For critical information (world-state, plot details, relationship facts), don't rely on the model to remember. Maintain a KNOWN_FACTS document outside the chat.

Example for a fantasy roleplay:

KNOWN_FACTS:
- Alice is a half-elf ranger
- She's searching for her brother (missing 3 years)
- We're currently in the Shattered Isles
- Alice distrusts wizards (one killed her mentor)
- She carries a silver dagger her mother gave her

Whenever context is about to reset or drift, inject this. Don't rely on the model to carry 10 hours of roleplay in its context window.

This is especially important for anything plot-critical, emotionally significant, or mechanically important.

THE NUCLEAR OPTION: CHAT RESET WITH SUMMARY

Sometimes a conversation has gone 100 messages and it's become repetitive, off-track, or the character has drifted badly.

Start over.

But don't lose what you've built. Write a 3-5 sentence summary of what happened:

"Alice and I spent the morning discussing philosophy. She's skeptical of my atheism but
 respects my reasoning. We found common ground on the nature of meaning. By the end,
 she was laughing at my dry jokes. Mood: warm, intellectual, slightly flirtatious."

Open a new chat with the same character. Paste the summary as the opening context. Ask the character: "What do you remember about our conversation this morning?"

The model will reconstruct the emotional tenor and key points without the bloat of 100 individual messages.

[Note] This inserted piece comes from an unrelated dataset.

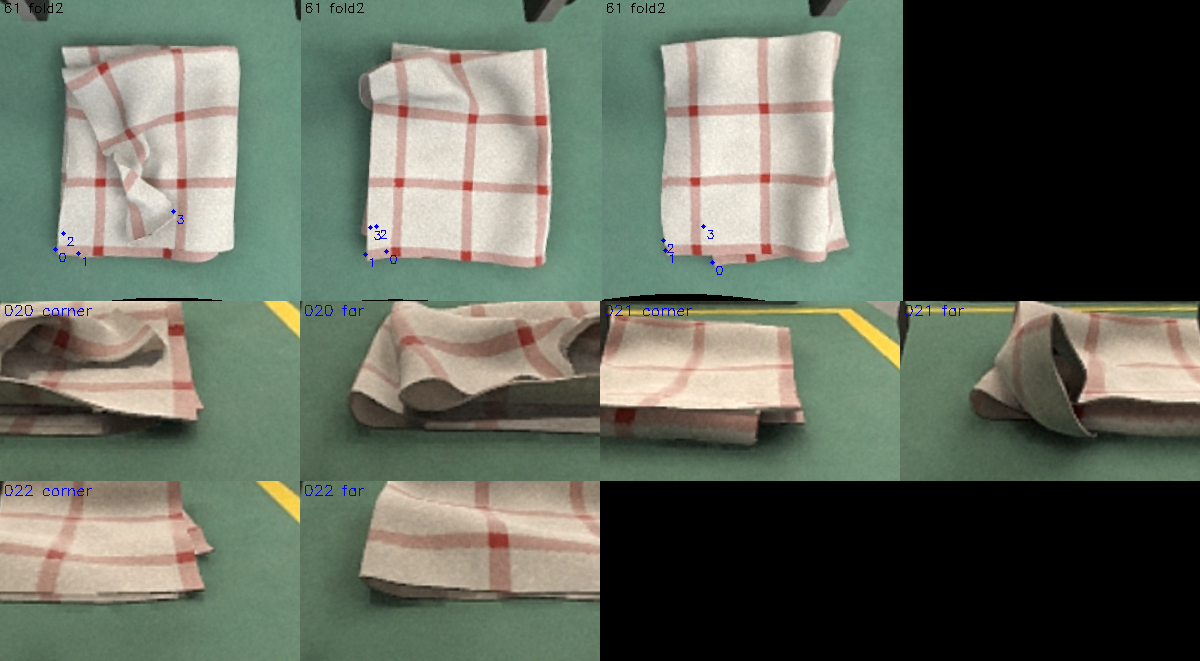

You get a fresh, consistent character with continuity. Everyone wins.

QUICK REFERENCE

Context management checklist:

☐ Stop sequences set ("User:", "\nUser:")
☐ Context window at 8K-16K (not higher "just because")
☐ Character refresh at depth 4 after 30+ messages
☐ Summarization every 50 messages or at natural breakpoints
☐ Manual edit of out-of-character responses
☐ KNOWN_FACTS maintained externally for plot/world details
☐ Topic segmentation (don't force everything into one chat)
☐ Reset with summary when drift becomes obvious

Get these right, and your character will stay sharp through long, rich conversations.

Get them wrong, and you're chatting with a generic bot by message 40.